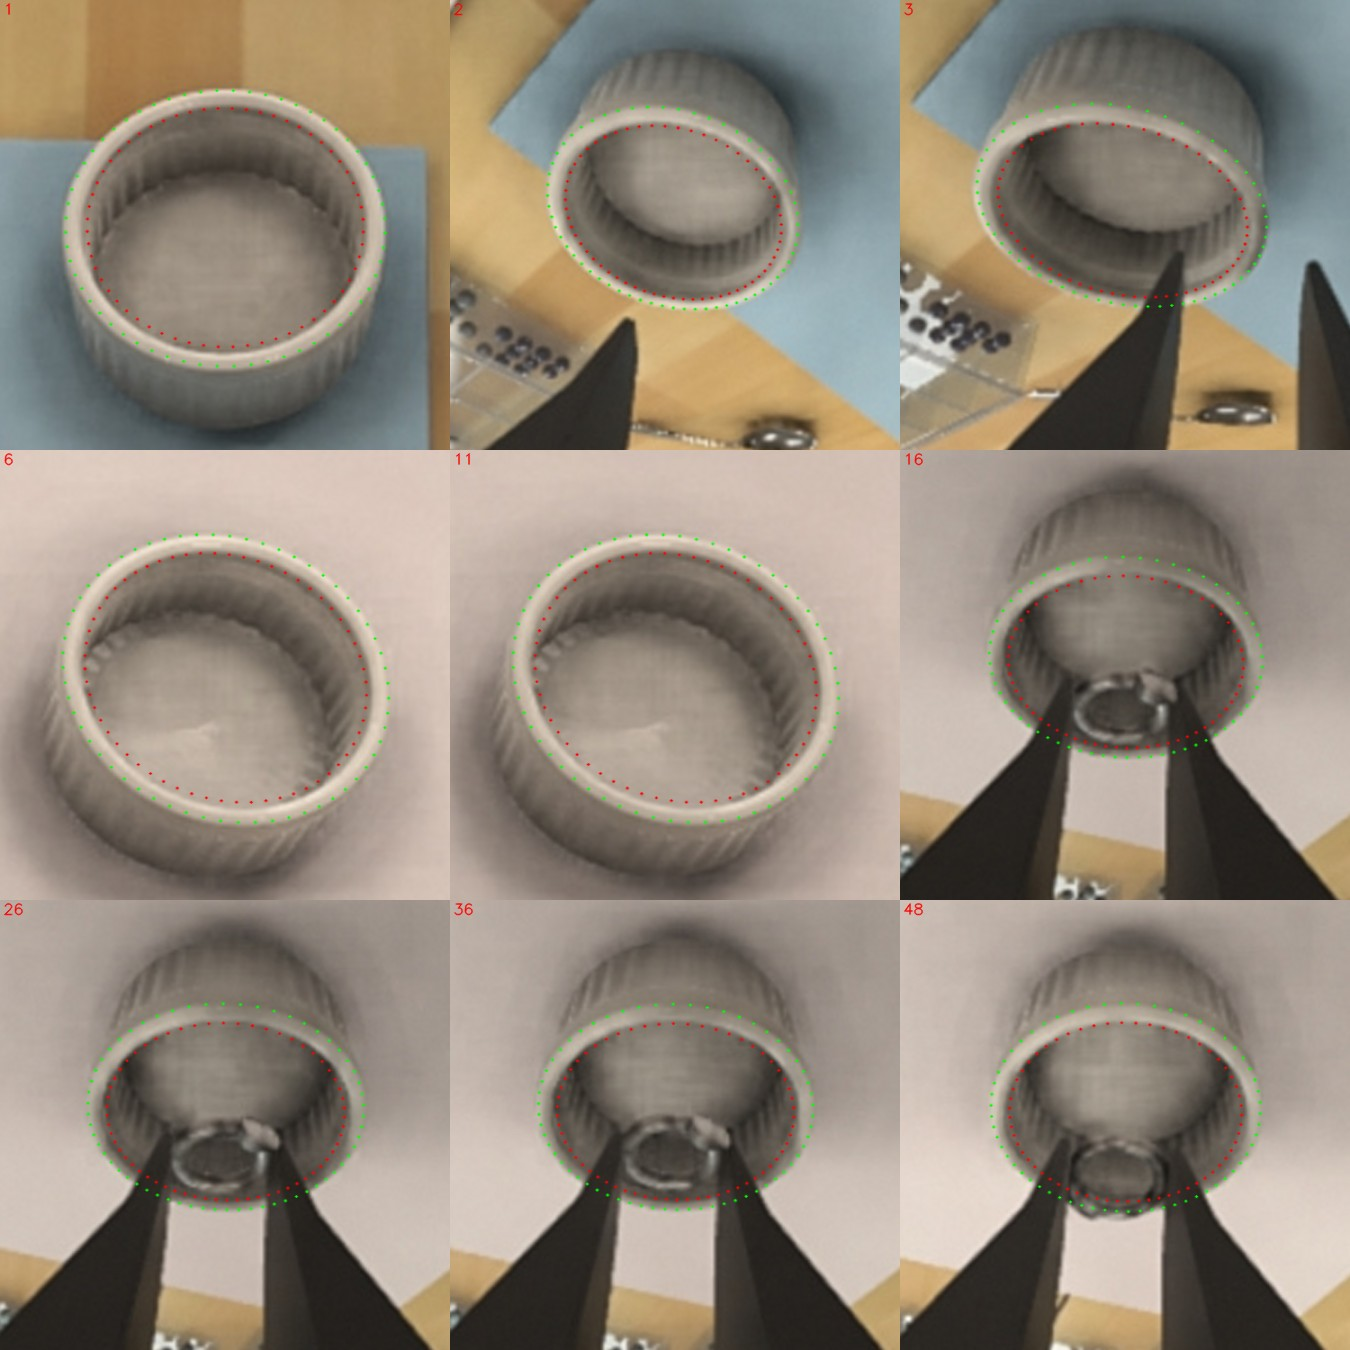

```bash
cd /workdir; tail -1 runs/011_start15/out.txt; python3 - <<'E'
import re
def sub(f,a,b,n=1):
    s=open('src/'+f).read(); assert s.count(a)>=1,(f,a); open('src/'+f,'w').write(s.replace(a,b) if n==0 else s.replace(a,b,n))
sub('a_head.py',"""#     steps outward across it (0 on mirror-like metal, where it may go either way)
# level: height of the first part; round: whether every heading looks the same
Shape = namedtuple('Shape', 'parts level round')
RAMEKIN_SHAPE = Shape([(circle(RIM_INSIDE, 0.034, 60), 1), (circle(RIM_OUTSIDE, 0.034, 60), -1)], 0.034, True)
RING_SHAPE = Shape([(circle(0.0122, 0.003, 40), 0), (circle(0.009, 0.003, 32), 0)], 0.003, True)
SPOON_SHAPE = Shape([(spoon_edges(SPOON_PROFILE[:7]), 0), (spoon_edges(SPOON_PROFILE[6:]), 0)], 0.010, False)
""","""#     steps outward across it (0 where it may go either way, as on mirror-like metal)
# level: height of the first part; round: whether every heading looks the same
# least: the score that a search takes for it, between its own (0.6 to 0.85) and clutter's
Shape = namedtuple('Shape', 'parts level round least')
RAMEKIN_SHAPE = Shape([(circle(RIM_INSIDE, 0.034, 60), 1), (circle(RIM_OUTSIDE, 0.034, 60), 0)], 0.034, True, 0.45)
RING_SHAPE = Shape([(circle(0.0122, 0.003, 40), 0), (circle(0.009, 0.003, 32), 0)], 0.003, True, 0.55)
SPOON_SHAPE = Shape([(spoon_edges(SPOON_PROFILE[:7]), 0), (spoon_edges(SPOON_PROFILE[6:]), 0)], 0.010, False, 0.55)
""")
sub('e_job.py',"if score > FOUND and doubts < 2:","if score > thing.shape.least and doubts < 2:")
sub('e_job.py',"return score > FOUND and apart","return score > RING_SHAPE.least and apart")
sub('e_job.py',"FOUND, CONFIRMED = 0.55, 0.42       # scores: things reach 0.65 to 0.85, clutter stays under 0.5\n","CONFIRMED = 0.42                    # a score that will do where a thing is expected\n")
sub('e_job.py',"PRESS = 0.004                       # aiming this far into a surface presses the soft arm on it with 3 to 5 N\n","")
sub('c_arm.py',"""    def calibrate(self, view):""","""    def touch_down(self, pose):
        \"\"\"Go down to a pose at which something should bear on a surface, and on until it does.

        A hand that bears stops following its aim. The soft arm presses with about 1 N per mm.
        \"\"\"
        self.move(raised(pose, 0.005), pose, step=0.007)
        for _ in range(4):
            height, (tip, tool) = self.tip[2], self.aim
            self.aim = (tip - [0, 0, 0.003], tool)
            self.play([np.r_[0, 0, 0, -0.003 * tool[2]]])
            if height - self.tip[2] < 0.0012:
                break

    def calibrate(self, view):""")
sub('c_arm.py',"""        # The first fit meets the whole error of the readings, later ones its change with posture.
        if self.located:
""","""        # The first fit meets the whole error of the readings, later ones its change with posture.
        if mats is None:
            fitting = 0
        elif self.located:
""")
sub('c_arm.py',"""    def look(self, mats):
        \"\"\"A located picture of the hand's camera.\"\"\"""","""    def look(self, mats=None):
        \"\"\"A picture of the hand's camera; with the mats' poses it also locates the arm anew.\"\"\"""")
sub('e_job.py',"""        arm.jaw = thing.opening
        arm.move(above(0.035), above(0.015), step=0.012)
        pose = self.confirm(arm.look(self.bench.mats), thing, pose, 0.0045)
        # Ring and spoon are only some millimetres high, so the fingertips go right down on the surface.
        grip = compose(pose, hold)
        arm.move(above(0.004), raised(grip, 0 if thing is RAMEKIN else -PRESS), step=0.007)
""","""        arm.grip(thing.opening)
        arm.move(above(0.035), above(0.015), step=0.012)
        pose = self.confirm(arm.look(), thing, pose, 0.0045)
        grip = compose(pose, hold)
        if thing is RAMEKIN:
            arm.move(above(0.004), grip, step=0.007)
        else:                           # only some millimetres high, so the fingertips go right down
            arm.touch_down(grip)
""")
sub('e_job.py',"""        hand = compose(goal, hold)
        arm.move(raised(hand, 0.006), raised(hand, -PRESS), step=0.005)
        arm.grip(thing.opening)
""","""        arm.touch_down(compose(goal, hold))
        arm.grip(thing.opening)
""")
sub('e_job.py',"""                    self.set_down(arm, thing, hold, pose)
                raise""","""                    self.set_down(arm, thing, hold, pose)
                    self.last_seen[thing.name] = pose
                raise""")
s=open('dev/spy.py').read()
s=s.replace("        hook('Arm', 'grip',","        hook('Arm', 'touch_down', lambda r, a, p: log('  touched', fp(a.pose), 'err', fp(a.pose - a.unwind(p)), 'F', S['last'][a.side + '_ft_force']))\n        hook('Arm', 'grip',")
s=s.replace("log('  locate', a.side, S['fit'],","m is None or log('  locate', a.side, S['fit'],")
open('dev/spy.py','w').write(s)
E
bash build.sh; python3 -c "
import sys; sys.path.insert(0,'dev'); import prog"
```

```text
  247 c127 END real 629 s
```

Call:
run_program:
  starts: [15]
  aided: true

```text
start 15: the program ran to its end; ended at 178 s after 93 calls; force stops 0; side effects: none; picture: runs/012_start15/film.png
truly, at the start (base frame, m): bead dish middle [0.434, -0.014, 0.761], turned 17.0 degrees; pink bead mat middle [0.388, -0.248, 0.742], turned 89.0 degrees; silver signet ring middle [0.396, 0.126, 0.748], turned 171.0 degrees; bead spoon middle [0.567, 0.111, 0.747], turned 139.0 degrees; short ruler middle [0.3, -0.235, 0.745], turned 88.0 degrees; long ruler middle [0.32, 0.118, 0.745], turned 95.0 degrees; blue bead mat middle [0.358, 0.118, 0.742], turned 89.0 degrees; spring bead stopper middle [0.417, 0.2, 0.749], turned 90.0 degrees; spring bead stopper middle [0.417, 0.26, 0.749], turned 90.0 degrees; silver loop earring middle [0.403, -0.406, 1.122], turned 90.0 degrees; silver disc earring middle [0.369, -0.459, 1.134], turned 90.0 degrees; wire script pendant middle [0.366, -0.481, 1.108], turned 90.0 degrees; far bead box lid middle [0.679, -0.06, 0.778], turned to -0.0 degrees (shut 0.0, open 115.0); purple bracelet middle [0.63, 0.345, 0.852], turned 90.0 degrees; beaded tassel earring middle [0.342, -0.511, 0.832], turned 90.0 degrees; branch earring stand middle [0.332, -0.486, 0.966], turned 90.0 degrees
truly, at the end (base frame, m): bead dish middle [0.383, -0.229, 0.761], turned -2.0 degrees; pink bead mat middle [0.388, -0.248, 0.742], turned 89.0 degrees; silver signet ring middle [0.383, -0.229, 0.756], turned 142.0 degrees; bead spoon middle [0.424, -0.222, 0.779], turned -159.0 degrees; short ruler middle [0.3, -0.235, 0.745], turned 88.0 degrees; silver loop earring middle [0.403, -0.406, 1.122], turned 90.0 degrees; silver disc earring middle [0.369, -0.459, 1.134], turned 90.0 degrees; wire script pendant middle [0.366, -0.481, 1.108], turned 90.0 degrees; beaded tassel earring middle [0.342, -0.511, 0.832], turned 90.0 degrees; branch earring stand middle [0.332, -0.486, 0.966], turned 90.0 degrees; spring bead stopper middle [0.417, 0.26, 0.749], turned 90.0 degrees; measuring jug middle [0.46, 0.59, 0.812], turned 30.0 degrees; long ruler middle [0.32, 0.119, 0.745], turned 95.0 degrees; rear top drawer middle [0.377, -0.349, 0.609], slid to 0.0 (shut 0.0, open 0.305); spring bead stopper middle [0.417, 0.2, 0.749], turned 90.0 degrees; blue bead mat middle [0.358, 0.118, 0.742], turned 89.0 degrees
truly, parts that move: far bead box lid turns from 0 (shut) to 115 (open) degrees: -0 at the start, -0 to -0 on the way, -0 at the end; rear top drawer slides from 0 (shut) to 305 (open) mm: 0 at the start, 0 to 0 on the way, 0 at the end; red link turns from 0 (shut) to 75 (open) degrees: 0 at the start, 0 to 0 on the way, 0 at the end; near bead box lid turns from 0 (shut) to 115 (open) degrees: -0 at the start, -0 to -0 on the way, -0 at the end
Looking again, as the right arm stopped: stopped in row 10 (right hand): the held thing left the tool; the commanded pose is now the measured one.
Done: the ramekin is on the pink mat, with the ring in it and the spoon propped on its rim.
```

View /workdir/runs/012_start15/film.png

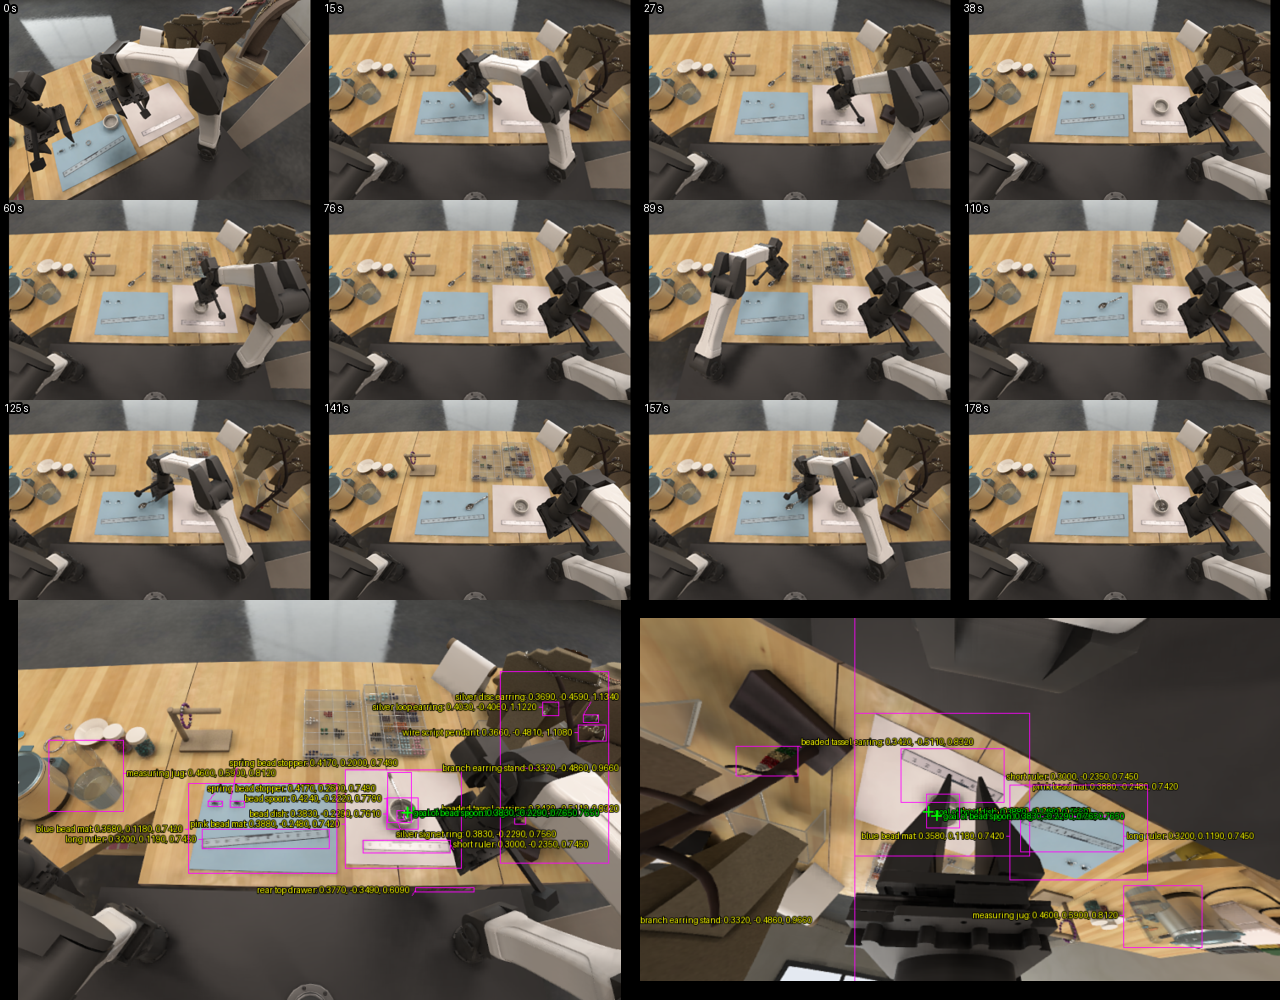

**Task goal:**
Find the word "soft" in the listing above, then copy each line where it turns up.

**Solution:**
sub('e_job.py',"PRESS = 0.004                       # aiming this far into a surface presses the soft arm on it with 3 to 5 N\n","")
        A hand that bears stops following its aim. The soft arm presses with about 1 N per mm.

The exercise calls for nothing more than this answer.